Monday, October 25, 2010

Suffer..

God... I'm so suffer now.. Everyday also want me to face the painfulness. After my heart now turn to my neck.. So pain so pain.. Today my left neck sudden fell so pain. Now i feel my right neck also start pain.. Don't know because of what problem.. Just sitting on the chair my neck also will pain. Please don let me suffer anymore. My body already full of medicine, i don want to add more and more.. I don want the medicine will become my daily food. I want to stop it.. Please God please help me.. I wish tomorrow when i wake up, all the painful will go away from me.. May God bless me..

Saturday, October 23, 2010

quarrel quarrel.. always quarrel..!!

really feel stress when saw my parent argue.. don't know why stay together also like that now not everyday meet also will like that. sometimes look they happy I'll feel happy too. but sure got 1 day will quarrel. maybe this already is their hobbies. no quarrel will feel boring. C them quarrel I think the most angry one is me. saw likes that I really felt want to scold them. scold also no use, sure the problem will happen again, better don't want to care them. I hope it wont happen in my future life.

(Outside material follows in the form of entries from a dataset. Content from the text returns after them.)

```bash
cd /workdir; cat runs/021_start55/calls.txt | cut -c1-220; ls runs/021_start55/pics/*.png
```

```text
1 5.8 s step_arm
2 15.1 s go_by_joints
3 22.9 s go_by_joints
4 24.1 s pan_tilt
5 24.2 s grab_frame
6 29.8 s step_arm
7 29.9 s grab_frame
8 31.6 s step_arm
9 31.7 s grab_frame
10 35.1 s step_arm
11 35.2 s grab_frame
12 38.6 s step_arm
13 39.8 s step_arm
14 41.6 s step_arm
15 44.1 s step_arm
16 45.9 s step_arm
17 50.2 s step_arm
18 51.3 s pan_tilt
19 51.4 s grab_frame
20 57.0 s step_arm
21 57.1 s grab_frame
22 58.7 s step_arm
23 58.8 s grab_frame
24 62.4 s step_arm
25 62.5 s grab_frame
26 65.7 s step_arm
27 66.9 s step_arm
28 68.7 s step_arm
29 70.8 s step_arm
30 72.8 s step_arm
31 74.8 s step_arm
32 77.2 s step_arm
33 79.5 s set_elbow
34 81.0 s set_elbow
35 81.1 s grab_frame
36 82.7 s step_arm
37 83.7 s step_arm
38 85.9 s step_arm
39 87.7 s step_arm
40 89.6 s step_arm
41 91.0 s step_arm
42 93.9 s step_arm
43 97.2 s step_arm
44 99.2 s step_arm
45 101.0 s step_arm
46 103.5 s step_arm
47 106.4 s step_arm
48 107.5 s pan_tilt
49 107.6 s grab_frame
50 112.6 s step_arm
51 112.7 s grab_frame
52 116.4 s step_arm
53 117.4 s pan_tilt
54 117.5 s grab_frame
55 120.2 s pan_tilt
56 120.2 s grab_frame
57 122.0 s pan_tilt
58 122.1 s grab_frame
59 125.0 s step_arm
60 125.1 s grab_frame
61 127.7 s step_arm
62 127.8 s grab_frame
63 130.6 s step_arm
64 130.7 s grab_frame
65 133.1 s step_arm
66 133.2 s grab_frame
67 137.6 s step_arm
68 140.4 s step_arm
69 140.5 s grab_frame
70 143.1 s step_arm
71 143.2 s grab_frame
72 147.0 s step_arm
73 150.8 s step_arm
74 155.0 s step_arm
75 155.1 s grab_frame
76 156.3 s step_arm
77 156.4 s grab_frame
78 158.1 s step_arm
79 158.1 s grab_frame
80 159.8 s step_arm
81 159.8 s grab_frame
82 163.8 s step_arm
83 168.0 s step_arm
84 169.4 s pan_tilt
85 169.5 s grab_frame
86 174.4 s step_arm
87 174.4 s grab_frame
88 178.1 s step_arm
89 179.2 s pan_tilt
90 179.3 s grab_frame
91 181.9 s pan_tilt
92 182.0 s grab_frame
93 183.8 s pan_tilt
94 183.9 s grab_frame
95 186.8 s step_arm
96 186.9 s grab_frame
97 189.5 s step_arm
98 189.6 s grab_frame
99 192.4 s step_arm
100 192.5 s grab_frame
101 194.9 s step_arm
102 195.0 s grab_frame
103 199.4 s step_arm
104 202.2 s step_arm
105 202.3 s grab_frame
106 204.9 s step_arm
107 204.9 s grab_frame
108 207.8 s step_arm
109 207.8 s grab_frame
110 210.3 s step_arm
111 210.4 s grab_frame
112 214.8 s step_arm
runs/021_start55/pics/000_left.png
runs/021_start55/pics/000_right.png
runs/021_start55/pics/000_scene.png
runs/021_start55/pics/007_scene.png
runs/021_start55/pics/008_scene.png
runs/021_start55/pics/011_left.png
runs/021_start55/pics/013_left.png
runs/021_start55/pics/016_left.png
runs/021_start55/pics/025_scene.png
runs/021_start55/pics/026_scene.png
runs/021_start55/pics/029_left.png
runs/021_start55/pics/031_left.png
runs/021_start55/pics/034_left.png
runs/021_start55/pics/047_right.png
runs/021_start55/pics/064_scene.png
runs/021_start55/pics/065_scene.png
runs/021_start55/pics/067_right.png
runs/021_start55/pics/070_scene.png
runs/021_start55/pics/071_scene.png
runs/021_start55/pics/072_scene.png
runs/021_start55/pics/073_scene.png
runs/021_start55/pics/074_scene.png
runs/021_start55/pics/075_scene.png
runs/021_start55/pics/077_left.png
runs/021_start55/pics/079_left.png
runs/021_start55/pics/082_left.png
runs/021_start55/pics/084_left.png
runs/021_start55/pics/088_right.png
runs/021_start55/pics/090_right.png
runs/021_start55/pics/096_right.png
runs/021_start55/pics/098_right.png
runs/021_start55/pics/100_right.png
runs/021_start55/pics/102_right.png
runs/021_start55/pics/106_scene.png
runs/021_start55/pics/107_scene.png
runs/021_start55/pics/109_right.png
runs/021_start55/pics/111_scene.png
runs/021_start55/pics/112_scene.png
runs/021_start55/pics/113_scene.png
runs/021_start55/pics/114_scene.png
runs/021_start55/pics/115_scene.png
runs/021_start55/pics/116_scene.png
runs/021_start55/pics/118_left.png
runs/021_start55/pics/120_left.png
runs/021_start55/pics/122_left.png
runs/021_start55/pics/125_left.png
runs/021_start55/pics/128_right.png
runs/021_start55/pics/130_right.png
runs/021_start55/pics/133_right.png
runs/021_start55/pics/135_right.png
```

Wednesday, October 20, 2010

Why?

Why i always like that? Why something that i not suppose to do i still want to do it..?? If i still like that, it will only make myself more pain and sad.. Hope i can find somebody to share the problem with me, but i didn't fine it.. I don want to let too much of people know bout this prob.. If they know i still like that, they will say im so stupid.. Just hope i can settle it myself..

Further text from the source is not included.